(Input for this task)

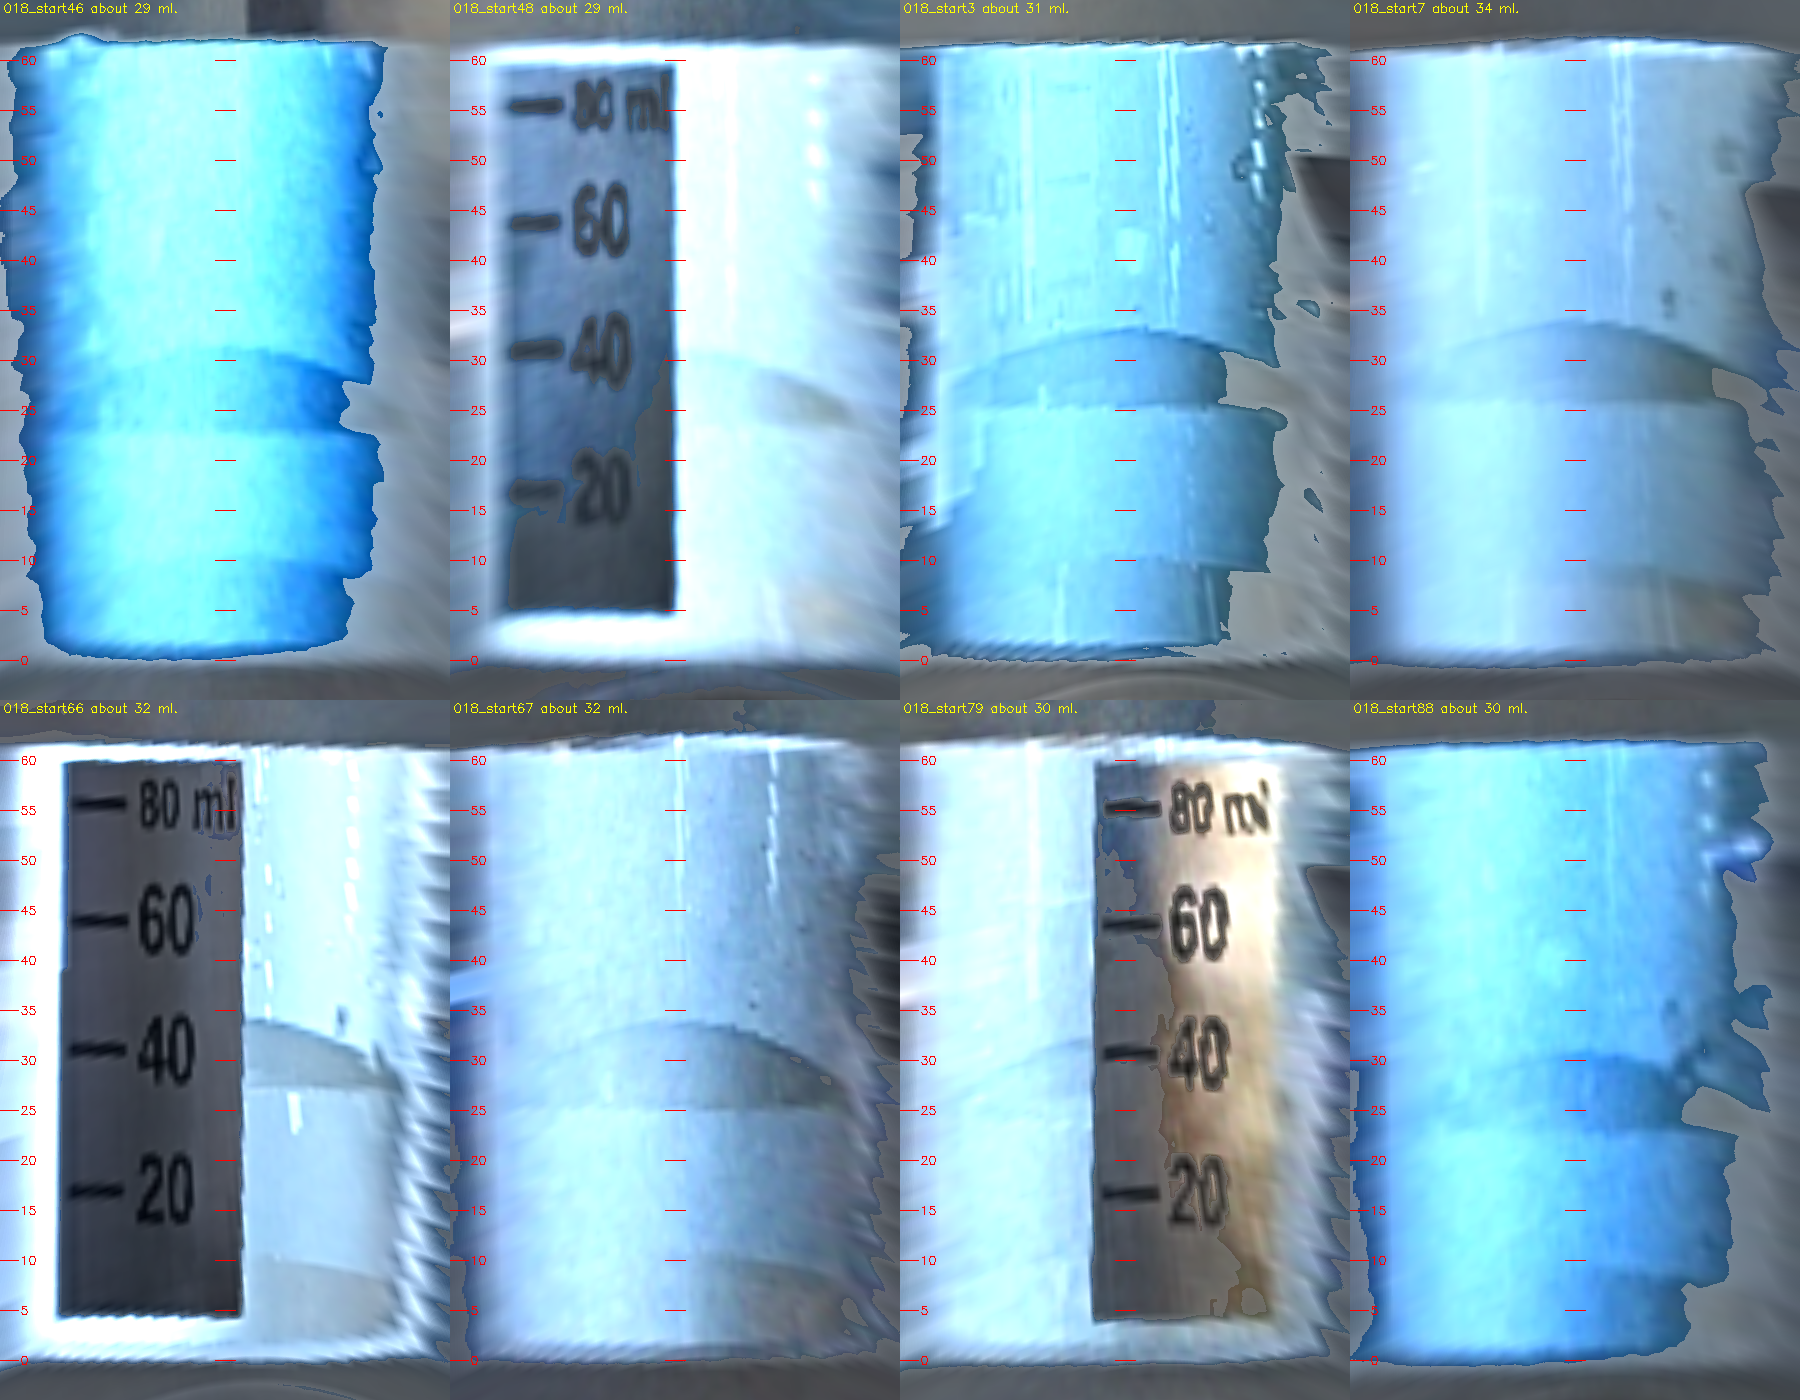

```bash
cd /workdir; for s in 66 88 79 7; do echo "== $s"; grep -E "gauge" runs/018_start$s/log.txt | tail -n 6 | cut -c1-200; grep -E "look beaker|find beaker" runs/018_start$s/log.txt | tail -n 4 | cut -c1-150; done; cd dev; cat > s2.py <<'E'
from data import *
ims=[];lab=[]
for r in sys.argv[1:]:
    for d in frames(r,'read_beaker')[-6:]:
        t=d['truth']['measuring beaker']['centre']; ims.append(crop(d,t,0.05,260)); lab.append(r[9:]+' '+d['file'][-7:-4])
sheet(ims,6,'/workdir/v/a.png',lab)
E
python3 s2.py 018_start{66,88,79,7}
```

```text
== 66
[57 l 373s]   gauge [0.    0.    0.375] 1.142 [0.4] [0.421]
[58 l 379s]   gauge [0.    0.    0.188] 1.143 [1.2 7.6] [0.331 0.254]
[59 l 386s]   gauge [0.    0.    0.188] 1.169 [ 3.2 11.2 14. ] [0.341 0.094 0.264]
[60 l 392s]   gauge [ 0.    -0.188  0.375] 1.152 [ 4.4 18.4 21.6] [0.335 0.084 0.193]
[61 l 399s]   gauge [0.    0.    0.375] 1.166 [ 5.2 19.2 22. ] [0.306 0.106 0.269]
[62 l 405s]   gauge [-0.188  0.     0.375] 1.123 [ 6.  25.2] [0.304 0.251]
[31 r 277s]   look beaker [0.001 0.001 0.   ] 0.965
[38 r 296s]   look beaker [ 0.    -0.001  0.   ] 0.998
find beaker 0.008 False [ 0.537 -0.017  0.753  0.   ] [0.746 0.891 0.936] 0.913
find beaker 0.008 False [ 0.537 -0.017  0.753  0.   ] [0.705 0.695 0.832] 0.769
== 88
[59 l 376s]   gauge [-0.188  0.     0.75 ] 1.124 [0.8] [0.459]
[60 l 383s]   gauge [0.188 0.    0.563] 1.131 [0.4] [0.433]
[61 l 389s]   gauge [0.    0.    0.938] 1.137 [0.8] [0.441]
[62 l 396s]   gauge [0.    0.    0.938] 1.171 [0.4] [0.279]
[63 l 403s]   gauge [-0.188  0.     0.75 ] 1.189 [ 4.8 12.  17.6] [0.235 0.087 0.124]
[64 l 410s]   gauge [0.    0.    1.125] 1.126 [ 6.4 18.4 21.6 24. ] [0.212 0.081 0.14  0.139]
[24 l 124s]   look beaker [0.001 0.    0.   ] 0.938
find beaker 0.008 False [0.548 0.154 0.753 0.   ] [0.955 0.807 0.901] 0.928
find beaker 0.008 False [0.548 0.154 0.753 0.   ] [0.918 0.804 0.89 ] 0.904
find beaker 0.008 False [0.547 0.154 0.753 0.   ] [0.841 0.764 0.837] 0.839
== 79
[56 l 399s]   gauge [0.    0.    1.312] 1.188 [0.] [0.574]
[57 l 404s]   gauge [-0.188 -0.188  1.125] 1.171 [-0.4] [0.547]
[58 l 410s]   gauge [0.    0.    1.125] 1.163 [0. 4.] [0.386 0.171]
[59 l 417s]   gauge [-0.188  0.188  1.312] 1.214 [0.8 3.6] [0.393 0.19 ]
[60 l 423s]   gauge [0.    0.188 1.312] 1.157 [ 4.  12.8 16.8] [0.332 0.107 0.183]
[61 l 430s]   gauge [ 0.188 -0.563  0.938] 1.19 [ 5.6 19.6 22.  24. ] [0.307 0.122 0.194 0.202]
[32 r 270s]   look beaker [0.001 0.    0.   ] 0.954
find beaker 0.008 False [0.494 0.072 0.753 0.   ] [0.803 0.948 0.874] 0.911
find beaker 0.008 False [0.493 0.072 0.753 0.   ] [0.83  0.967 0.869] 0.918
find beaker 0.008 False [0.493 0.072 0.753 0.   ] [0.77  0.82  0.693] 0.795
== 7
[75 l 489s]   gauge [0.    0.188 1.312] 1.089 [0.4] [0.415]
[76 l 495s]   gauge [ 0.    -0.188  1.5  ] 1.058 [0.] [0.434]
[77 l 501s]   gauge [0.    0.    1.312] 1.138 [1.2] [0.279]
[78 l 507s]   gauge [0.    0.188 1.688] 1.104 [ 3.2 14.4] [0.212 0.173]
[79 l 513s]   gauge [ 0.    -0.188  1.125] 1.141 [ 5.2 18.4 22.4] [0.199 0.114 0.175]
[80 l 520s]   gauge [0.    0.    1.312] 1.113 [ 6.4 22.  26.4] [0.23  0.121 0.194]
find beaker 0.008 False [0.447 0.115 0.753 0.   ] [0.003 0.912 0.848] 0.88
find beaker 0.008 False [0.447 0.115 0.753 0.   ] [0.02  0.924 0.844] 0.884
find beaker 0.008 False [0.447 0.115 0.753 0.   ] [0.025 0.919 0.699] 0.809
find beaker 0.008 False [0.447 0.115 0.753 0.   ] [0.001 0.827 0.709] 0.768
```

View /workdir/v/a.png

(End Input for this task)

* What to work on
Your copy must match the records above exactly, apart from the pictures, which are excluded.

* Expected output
```bash
cd /workdir; for s in 66 88 79 7; do echo "== $s"; grep -E "gauge" runs/018_start$s/log.txt | tail -n 6 | cut -c1-200; grep -E "look beaker|find beaker" runs/018_start$s/log.txt | tail -n 4 | cut -c1-150; done; cd dev; cat > s2.py <<'E'
from data import *
ims=[];lab=[]
for r in sys.argv[1:]:
    for d in frames(r,'read_beaker')[-6:]:
        t=d['truth']['measuring beaker']['centre']; ims.append(crop(d,t,0.05,260)); lab.append(r[9:]+' '+d['file'][-7:-4])
sheet(ims,6,'/workdir/v/a.png',lab)
E
python3 s2.py 018_start{66,88,79,7}
```

```text
== 66
[57 l 373s]   gauge [0.    0.    0.375] 1.142 [0.4] [0.421]
[58 l 379s]   gauge [0.    0.    0.188] 1.143 [1.2 7.6] [0.331 0.254]
[59 l 386s]   gauge [0.    0.    0.188] 1.169 [ 3.2 11.2 14. ] [0.341 0.094 0.264]
[60 l 392s]   gauge [ 0.    -0.188  0.375] 1.152 [ 4.4 18.4 21.6] [0.335 0.084 0.193]
[61 l 399s]   gauge [0.    0.    0.375] 1.166 [ 5.2 19.2 22. ] [0.306 0.106 0.269]
[62 l 405s]   gauge [-0.188  0.     0.375] 1.123 [ 6.  25.2] [0.304 0.251]
[31 r 277s]   look beaker [0.001 0.001 0.   ] 0.965
[38 r 296s]   look beaker [ 0.    -0.001  0.   ] 0.998
find beaker 0.008 False [ 0.537 -0.017  0.753  0.   ] [0.746 0.891 0.936] 0.913
find beaker 0.008 False [ 0.537 -0.017  0.753  0.   ] [0.705 0.695 0.832] 0.769
== 88
[59 l 376s]   gauge [-0.188  0.     0.75 ] 1.124 [0.8] [0.459]
[60 l 383s]   gauge [0.188 0.    0.563] 1.131 [0.4] [0.433]
[61 l 389s]   gauge [0.    0.    0.938] 1.137 [0.8] [0.441]
[62 l 396s]   gauge [0.    0.    0.938] 1.171 [0.4] [0.279]
[63 l 403s]   gauge [-0.188  0.     0.75 ] 1.189 [ 4.8 12.  17.6] [0.235 0.087 0.124]
[64 l 410s]   gauge [0.    0.    1.125] 1.126 [ 6.4 18.4 21.6 24. ] [0.212 0.081 0.14  0.139]
[24 l 124s]   look beaker [0.001 0.    0.   ] 0.938
find beaker 0.008 False [0.548 0.154 0.753 0.   ] [0.955 0.807 0.901] 0.928
find beaker 0.008 False [0.548 0.154 0.753 0.   ] [0.918 0.804 0.89 ] 0.904
find beaker 0.008 False [0.547 0.154 0.753 0.   ] [0.841 0.764 0.837] 0.839
== 79
[56 l 399s]   gauge [0.    0.    1.312] 1.188 [0.] [0.574]
[57 l 404s]   gauge [-0.188 -0.188  1.125] 1.171 [-0.4] [0.547]
[58 l 410s]   gauge [0.    0.    1.125] 1.163 [0. 4.] [0.386 0.171]
[59 l 417s]   gauge [-0.188  0.188  1.312] 1.214 [0.8 3.6] [0.393 0.19 ]
[60 l 423s]   gauge [0.    0.188 1.312] 1.157 [ 4.  12.8 16.8] [0.332 0.107 0.183]
[61 l 430s]   gauge [ 0.188 -0.563  0.938] 1.19 [ 5.6 19.6 22.  24. ] [0.307 0.122 0.194 0.202]
[32 r 270s]   look beaker [0.001 0.    0.   ] 0.954
find beaker 0.008 False [0.494 0.072 0.753 0.   ] [0.803 0.948 0.874] 0.911
find beaker 0.008 False [0.493 0.072 0.753 0.   ] [0.83  0.967 0.869] 0.918
find beaker 0.008 False [0.493 0.072 0.753 0.   ] [0.77  0.82  0.693] 0.795
== 7
[75 l 489s]   gauge [0.    0.188 1.312] 1.089 [0.4] [0.415]
[76 l 495s]   gauge [ 0.    -0.188  1.5  ] 1.058 [0.] [0.434]
[77 l 501s]   gauge [0.    0.    1.312] 1.138 [1.2] [0.279]
[78 l 507s]   gauge [0.    0.188 1.688] 1.104 [ 3.2 14.4] [0.212 0.173]
[79 l 513s]   gauge [ 0.    -0.188  1.125] 1.141 [ 5.2 18.4 22.4] [0.199 0.114 0.175]
[80 l 520s]   gauge [0.    0.    1.312] 1.113 [ 6.4 22.  26.4] [0.23  0.121 0.194]
find beaker 0.008 False [0.447 0.115 0.753 0.   ] [0.003 0.912 0.848] 0.88
find beaker 0.008 False [0.447 0.115 0.753 0.   ] [0.02  0.924 0.844] 0.884
find beaker 0.008 False [0.447 0.115 0.753 0.   ] [0.025 0.919 0.699] 0.809
find beaker 0.008 False [0.447 0.115 0.753 0.   ] [0.001 0.827 0.709] 0.768
```

View /workdir/v/a.png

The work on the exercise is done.